Here is the code version:
use RainfallData; db.MonthlyRain.aggregate( [ { "$group" : { "_id" : { "TheMonth" : "$month" }, "average" : { "$avg" : "$inches" }, "monthname" : { "$min" : "$monthname" } } }, { "$sort" : { "_id.TheMonth" : 1.0 } }, { "$project" : { "_id" : 0.0 } } ], { "allowDiskUse" : false } );
You can copy this code and paste it into a new View tab and save it as a view.
It is also easier to use the SQL Query feature for queries to get the total rain per month:
… or the average rainfall per month!
Or, onwards and upwards, a chart of maximum, minimum and average rainfall, represented as both millimetres and inches.
It is possible to use a view to prepare the way for far simpler table-like collections that are much easier for the SQL interpreter to use.
We can’t use SQL code in a view, but we can copy the underlying MongoDB aggregation query below – automatically generated through Query Code – and create a view from it.
use RainfallData; db.MonthlyRain.aggregate( [ { "$group" : { "_id" : { "Year" : "$Year", "monthname" : "$monthname", "month" : "$month" }, "MAX(inches)" : { "$max" : "$inches" }, "AVG(inches)" : { "$avg" : "$inches" }, "MIN(inches)" : { "$min" : "$inches" }, "MAX(mm)" : { "$max" : "$mm" }, "AVG(mm)" : { "$avg" : "$mm" }, "MIN(mm)" : { "$min" : "$mm" } } }, { "$project" : { "_id" : NumberInt(0), "monthname" : "$_id.monthname", "MAX(inches)" : "$MAX(inches)", "AVG(inches)" : "$AVG(inches)", "MIN(inches)" : "$MIN(inches)", "MAX(mm)" : "$MAX(mm)", "AVG(mm)" : "$AVG(mm)", "MIN(mm)" : "$MIN(mm)", "month" : "$_id.month" } }, { "$sort" : { "month" : NumberInt(1) } }, { "$project" : { "_id" : NumberInt(0), "monthname" : "$monthname", "MAX(inches)" : "$MAX(inches)", "AVG(inches)" : "$AVG(inches)", "MIN(inches)" : "$MIN(inches)", "MAX(mm)" : "$MAX(mm)", "AVG(mm)" : "$AVG(mm)", "MIN(mm)" : "$MIN(mm)" } } ] );
Summary
When you are designing a MongoDB database, it is likely that you will soon reach the stage where you will go beyond the base collection to provide views and data aggregations.
In this article, I’ve given you a practical demonstration of views to supplement the data aggregation techniques I illustrated in Using Aggregation and Regex in MongoDB to Reduce Data in a Collection and MongoDB, A Database with Porpoise.
When should you use a view rather than a data aggregation?
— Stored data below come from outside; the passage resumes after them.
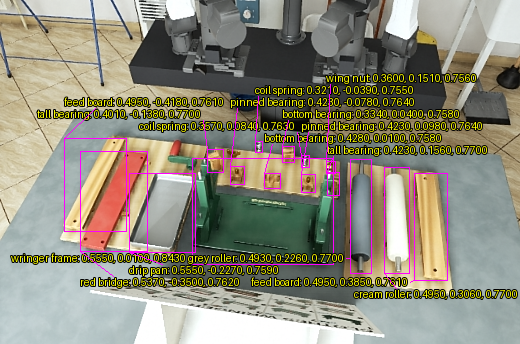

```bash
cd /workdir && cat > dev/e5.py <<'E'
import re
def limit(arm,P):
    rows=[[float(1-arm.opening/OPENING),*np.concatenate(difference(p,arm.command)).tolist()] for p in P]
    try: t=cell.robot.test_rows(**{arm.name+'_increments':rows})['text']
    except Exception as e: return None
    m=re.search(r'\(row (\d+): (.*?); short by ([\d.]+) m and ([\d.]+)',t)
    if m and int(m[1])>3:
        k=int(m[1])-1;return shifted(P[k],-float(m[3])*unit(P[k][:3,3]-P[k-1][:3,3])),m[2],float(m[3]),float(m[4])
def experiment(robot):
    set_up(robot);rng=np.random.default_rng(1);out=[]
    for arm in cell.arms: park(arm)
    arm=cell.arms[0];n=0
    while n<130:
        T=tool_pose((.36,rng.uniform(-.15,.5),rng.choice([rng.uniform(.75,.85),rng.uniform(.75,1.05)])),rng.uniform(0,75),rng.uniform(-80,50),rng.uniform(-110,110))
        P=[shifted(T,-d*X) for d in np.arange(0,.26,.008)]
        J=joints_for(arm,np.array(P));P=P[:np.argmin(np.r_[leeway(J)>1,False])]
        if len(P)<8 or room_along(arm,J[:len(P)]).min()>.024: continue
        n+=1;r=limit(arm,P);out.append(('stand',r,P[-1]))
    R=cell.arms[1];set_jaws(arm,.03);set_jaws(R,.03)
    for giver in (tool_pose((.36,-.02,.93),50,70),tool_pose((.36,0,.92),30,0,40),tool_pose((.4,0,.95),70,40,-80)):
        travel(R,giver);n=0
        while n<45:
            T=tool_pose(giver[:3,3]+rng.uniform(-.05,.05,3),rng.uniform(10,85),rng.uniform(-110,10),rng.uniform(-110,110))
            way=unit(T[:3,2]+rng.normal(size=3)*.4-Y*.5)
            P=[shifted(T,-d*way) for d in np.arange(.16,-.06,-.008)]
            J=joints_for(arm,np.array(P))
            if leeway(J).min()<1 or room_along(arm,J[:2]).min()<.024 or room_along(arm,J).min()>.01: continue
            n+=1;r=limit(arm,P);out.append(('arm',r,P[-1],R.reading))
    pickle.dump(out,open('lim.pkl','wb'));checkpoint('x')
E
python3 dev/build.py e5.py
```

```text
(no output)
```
Basically, views are best where data is ‘ín motion’, likely to change at any moment, and it is essential to get the data as it is, whereas data aggregations are for static and historic data that is the bedrock of reporting. They both hide complexity from the application, decouple the development of the application and database, increase the opportunity for security and data masking, make tuning easier, and make it easier to put more complex code in one place only.